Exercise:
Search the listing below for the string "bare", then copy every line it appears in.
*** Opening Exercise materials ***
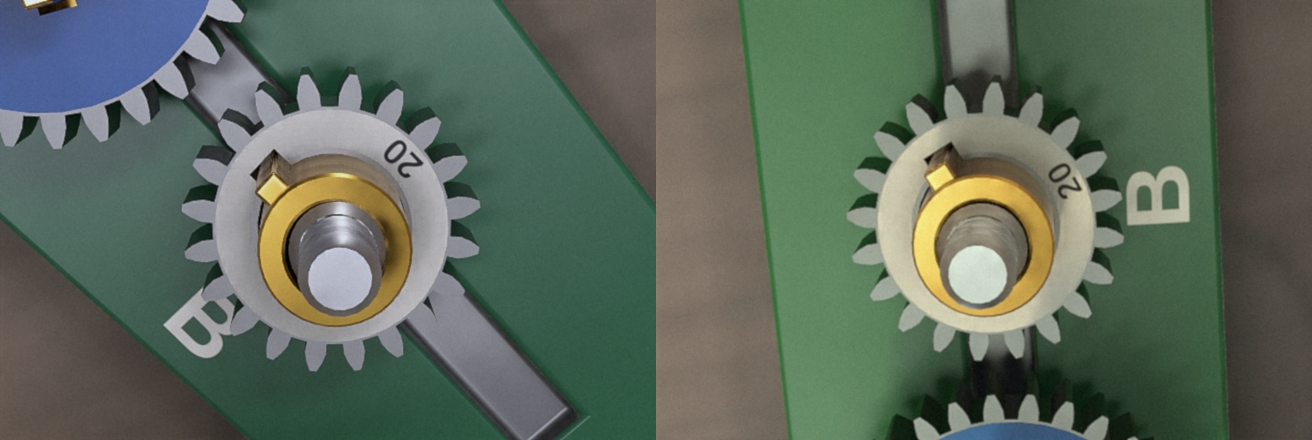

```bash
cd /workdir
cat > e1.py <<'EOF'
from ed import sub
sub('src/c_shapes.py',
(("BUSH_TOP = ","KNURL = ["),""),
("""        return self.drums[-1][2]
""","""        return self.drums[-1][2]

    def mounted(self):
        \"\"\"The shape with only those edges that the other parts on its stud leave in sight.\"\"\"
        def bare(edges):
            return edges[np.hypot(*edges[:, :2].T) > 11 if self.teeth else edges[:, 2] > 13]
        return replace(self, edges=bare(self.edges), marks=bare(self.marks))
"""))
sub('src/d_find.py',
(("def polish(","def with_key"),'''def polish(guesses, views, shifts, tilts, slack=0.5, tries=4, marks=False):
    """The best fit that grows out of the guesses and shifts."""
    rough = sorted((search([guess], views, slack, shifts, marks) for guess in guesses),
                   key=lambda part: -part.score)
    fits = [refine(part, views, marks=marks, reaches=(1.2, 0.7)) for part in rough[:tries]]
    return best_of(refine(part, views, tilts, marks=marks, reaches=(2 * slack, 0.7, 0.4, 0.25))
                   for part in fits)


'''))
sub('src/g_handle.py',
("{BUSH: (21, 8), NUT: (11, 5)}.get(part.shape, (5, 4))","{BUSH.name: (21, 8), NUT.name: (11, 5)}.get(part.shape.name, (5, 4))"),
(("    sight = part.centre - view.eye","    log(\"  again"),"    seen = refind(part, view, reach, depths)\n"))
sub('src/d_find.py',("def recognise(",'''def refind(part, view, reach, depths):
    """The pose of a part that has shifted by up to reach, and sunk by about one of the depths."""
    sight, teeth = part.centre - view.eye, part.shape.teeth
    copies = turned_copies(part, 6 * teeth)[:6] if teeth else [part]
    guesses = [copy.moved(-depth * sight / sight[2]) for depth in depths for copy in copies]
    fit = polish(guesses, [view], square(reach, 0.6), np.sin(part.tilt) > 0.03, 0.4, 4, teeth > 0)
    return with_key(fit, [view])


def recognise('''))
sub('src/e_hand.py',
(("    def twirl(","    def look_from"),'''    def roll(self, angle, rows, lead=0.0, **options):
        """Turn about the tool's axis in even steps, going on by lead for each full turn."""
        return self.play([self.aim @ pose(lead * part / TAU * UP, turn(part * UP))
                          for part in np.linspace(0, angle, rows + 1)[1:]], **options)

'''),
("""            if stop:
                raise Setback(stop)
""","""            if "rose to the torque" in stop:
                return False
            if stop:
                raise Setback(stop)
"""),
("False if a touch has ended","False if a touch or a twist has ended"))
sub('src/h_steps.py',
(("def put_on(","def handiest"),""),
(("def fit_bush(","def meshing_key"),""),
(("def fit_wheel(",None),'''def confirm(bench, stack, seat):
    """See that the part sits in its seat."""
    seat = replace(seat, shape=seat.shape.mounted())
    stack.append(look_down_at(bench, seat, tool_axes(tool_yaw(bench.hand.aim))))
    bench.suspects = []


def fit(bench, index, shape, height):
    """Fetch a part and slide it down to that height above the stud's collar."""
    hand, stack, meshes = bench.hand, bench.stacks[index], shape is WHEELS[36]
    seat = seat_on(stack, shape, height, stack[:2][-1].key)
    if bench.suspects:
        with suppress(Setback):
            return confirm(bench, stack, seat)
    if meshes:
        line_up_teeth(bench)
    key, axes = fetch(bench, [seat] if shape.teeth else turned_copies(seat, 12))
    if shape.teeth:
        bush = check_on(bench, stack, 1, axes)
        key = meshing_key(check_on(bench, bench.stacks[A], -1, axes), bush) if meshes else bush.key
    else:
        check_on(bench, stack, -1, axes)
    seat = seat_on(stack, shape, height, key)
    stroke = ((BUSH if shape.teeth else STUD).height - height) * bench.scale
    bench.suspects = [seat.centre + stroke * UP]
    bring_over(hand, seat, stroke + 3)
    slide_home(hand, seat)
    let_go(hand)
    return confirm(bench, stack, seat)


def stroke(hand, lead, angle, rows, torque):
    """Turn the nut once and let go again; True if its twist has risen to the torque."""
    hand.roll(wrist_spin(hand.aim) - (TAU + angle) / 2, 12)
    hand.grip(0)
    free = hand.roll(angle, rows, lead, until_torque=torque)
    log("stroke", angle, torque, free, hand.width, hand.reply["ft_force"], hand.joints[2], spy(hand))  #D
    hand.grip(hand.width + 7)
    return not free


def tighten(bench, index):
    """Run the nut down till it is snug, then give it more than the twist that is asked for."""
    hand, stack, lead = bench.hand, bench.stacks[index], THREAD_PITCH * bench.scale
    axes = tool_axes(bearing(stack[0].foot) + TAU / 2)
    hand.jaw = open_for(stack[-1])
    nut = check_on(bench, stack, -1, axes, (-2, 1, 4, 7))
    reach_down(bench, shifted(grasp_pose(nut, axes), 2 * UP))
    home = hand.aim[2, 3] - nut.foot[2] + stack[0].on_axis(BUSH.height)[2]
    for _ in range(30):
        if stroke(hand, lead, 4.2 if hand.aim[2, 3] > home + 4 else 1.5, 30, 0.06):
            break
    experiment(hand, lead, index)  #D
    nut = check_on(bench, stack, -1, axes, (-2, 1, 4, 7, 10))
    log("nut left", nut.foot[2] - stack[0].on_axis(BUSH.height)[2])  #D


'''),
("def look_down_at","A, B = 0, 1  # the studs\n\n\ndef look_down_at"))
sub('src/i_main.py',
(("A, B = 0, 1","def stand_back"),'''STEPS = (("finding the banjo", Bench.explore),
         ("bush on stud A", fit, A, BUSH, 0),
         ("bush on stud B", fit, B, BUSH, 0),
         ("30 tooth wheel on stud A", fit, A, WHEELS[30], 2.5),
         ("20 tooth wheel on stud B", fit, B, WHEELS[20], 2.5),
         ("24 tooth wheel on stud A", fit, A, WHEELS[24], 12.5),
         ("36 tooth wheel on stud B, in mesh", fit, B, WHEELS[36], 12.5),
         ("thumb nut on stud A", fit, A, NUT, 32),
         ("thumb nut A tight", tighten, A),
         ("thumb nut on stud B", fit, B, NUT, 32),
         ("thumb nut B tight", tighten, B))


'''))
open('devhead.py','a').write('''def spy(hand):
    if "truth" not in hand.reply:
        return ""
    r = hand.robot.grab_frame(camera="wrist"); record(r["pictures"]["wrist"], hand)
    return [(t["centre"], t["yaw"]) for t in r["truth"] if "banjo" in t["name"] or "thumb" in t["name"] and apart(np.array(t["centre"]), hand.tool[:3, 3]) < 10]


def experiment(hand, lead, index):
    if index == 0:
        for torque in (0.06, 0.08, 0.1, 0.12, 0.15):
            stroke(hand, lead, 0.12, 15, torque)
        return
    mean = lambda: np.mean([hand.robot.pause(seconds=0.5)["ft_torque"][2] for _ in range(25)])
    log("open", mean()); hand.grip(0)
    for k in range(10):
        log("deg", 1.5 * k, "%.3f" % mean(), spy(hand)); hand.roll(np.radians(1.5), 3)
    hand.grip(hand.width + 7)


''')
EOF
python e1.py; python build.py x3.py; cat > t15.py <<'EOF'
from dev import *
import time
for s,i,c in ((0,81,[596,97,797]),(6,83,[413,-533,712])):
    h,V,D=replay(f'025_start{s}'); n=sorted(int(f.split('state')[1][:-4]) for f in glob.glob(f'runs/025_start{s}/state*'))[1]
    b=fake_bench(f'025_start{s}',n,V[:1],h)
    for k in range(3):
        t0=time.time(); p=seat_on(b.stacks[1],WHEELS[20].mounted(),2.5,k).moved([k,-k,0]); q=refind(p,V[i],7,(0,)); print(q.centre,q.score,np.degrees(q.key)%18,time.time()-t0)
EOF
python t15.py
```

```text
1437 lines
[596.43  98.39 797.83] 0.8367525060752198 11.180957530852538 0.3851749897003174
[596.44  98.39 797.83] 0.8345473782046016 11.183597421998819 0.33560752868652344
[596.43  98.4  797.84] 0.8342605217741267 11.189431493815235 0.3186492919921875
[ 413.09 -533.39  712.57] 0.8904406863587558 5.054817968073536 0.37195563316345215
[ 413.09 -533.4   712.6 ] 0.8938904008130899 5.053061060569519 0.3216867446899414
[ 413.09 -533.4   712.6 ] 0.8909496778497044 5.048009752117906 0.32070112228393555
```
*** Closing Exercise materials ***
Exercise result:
        def bare(edges):
        return replace(self, edges=bare(self.edges), marks=bare(self.marks))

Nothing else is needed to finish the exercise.